There are 2 key protections under English law for victims of domestic abuse.
This is typically used to prohibit a partner/ex-partner from using/threatening physical violence, intimidating, harassing, pestering or communicating with the victim or encouraging anyone else to do so, such as Ye encouraging his fans. It covers these behaviours towards the victim as well as any children. In order to obtain the order, the respondent must have been someone the victim is or was having a relationship with, is or was living with, a family member or a person who has parental responsibility for the victim's child/grandchild.
The applicant must provide evidence of the molestation and show the court the need for protection. The court will determine whether the order should last for a specified amount of time, until a further order or be in place indefinitely. Typically, they last between three months to a year.
A power of arrest is usually added to the order which means police have power to arrest if the order is breached.
This will regulate who can live in the family home and restrict the offender from entering a certain area. As the court is removing an individual from their home, the threshold for proving this is higher than for a non-molestation order.
The court needs to be satisfied that the victim will suffer significant harm if the order is not made. When making this decision, the court considers the balance of harm. They will make an order if the victim and/or any child is likely to suffer significant harm attributed to the offender's conduct. That harm must exceed the harm that would be caused if the order was not made.
An emergency occupation order can be made in 24 hours if required. If the order is made without the respondent present, then a judge will typically automatically order a return date for emergency cases on a without notice basis in order for the offender to defend their position.
Breaching an occupation order can carry a fine. If the court has attached a power of arrest the offender will be arrested and may be subject to a prison sentence. In the unlikely event that the court has not attached a power of arrest and the offender is in breach, the victim can apply to the court for a warrant of arrest.
If the victim's relationship with the respondent is so far removed that they do not qualify for the above remedies there is an option to apply for a restraining order.

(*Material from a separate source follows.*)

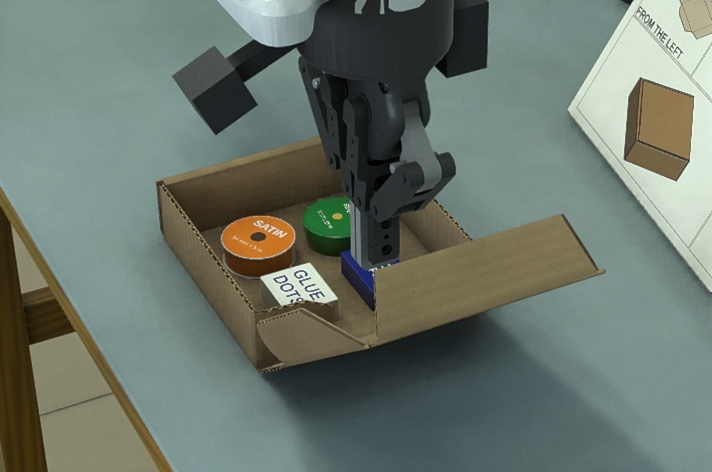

These are used to manage risks and prevent further harassment to a victim. They are drafted in order to meet the victim's specific risks.
Examples of clauses that can be included are:
- To not directly or indirectly contact, harass, alarm or distress the victim;
- To not communicate with the victim by any method;
- To not post any material relating to the victim on any social media platforms;
- To not retain private and confidential as well as personal facts relating to the victim;
- To not change their name without notifying the police/court;
- The offender can be excluded from being within specified parameters.
The order will specify a time period that it will be in effect and they can still be sought despite the respondent receiving a custodial penalty.
Breach of a restraining order can carry a maximum of 10 years imprisonment and/or a fine on indictment.
This area of law can be difficult to comprehend in times of crisis so it is imperative that you take legal advice at the earliest opportunity. If this is happening to you or to someone you know do not hesitate to call the police if you are worried about your own or someone else's safety.